News was once meant for the front page and opinion reserved for the editorial page. Now bias drives basic reports. Is there no competition to keep them honest? Clearly there is cable news and talk radio, though even that voice is challenged by leftist smears and advertiser boycotts. Social media do give conservatives exposure, but censoring by Big Tech and Soros-funded "fact checkers" challenge that expression. How can this be explained, given our proud history of journalistic integrity?

The easiest answer is that the profession has been infected by the contagion of "political correctness." When Marxism failed to find a downtrodden economic group to lead the socialist revolution, the Frankfurt School turned to racial, ethnic and sexually different groups to rise against their oppression. Led by Vietnam draft-dodging grads who became tenured professors, these radicals shaped the mindset of a generation to see our national past as one of oppression. Incubated unchallenged in the Ivory Tower out of view, this twist of mind pervaded academia, culminating in Democratic "identity politics." Unfortunately, this thinking did not offer itself for consideration in "the marketplace of ideas." Instead, it moved to silence all dissent with shaming, obstruction and violence. The prevailing ethic is not openness and fairness. Leading leftist Herbert Marcuse stressed that "for the sake of tolerance, we must be totally intolerant of all who differ with us." Given the Marxist rationale that all is permissible that advances the cause, even lying and character assassination, the media feel no shame in fabricating, exaggerating or squelching in the name of the narrative.

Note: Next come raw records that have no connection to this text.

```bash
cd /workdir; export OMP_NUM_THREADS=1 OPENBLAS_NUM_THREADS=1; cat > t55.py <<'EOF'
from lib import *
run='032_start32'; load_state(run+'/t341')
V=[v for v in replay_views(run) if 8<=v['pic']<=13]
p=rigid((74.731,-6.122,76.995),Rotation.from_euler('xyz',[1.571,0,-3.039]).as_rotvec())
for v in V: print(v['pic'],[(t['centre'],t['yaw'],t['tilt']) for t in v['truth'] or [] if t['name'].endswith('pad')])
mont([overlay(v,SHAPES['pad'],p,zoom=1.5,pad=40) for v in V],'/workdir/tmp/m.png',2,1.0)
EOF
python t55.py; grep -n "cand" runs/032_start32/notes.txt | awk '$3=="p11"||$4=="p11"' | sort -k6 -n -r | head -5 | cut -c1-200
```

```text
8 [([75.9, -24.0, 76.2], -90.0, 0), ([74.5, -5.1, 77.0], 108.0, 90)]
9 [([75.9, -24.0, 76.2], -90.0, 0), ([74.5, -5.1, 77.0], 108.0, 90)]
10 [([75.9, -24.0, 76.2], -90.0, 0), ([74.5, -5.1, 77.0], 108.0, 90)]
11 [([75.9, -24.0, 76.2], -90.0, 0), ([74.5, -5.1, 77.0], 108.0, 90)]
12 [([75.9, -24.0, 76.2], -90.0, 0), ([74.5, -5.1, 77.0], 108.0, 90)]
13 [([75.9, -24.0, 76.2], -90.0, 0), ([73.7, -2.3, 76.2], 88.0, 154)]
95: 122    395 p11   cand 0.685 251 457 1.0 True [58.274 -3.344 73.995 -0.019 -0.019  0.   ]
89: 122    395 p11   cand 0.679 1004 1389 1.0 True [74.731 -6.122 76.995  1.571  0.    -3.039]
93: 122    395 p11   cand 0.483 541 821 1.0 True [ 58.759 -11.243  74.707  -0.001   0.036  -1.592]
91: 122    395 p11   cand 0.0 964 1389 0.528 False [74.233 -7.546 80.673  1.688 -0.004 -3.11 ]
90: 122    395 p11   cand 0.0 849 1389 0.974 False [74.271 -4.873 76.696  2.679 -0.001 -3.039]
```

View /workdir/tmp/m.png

No wonder the polls show public confidence in the media at an all-time low. The future of a misinformed society can be apocalyptic. Will a massive rejection of this socialist threat at the ballot box be sufficient to awaken these misguided journalists? Or is their internal peer pressure too great to allow any desertion or variation? Freedom of the press is a hallowed right in our American system; yet freedoms can be abused as we all know, like when they do damage to an innocent student outside the Lincoln Memorial. Can those who commit character assassination that leads to someone being shot be held accountable?

One thing we can all do now is to speak the truth ourselves and demand the truth as the price of our attention. Otherwise viewership and subscriptions should dry up, and letters/calls to the editors should explode. Now is the time for the Silent Majority to speak up!